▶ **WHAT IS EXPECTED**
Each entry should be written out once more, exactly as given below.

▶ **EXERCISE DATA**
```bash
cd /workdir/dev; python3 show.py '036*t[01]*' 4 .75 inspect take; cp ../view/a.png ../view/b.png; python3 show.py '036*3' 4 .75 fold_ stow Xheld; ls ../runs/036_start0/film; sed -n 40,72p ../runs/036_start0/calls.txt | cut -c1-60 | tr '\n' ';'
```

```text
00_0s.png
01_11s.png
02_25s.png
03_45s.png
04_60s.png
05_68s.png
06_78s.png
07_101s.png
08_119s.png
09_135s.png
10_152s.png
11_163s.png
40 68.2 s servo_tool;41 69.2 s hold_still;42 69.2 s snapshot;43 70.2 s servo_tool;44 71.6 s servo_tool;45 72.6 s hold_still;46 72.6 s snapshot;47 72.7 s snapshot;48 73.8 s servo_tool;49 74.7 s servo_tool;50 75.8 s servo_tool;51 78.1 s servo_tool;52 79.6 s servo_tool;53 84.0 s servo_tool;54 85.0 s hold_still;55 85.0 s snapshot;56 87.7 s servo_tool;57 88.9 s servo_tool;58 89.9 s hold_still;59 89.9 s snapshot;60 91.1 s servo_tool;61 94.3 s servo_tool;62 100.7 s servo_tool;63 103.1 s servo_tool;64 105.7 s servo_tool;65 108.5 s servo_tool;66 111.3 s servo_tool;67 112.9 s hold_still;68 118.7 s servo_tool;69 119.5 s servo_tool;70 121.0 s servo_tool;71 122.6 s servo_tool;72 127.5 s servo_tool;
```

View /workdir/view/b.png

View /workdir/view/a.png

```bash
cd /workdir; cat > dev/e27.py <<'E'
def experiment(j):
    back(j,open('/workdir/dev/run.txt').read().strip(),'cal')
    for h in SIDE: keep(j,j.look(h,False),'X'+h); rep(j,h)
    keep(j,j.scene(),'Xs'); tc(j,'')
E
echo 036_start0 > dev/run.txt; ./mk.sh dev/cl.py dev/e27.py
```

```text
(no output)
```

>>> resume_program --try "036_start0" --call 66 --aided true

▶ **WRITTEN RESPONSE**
```bash
cd /workdir/dev; python3 show.py '036*t[01]*' 4 .75 inspect take; cp ../view/a.png ../view/b.png; python3 show.py '036*3' 4 .75 fold_ stow Xheld; ls ../runs/036_start0/film; sed -n 40,72p ../runs/036_start0/calls.txt | cut -c1-60 | tr '\n' ';'
```

```text
00_0s.png
01_11s.png
02_25s.png
03_45s.png
04_60s.png
05_68s.png
06_78s.png
07_101s.png
08_119s.png
09_135s.png
10_152s.png
11_163s.png
40 68.2 s servo_tool;41 69.2 s hold_still;42 69.2 s snapshot;43 70.2 s servo_tool;44 71.6 s servo_tool;45 72.6 s hold_still;46 72.6 s snapshot;47 72.7 s snapshot;48 73.8 s servo_tool;49 74.7 s servo_tool;50 75.8 s servo_tool;51 78.1 s servo_tool;52 79.6 s servo_tool;53 84.0 s servo_tool;54 85.0 s hold_still;55 85.0 s snapshot;56 87.7 s servo_tool;57 88.9 s servo_tool;58 89.9 s hold_still;59 89.9 s snapshot;60 91.1 s servo_tool;61 94.3 s servo_tool;62 100.7 s servo_tool;63 103.1 s servo_tool;64 105.7 s servo_tool;65 108.5 s servo_tool;66 111.3 s servo_tool;67 112.9 s hold_still;68 118.7 s servo_tool;69 119.5 s servo_tool;70 121.0 s servo_tool;71 122.6 s servo_tool;72 127.5 s servo_tool;
```

View /workdir/view/b.png

View /workdir/view/a.png

```bash
cd /workdir; cat > dev/e27.py <<'E'
def experiment(j):
    back(j,open('/workdir/dev/run.txt').read().strip(),'cal')
    for h in SIDE: keep(j,j.look(h,False),'X'+h); rep(j,h)
    keep(j,j.scene(),'Xs'); tc(j,'')
E
echo 036_start0 > dev/run.txt; ./mk.sh dev/cl.py dev/e27.py
```

```text
(no output)
```

>>> resume_program --try "036_start0" --call 66 --aided true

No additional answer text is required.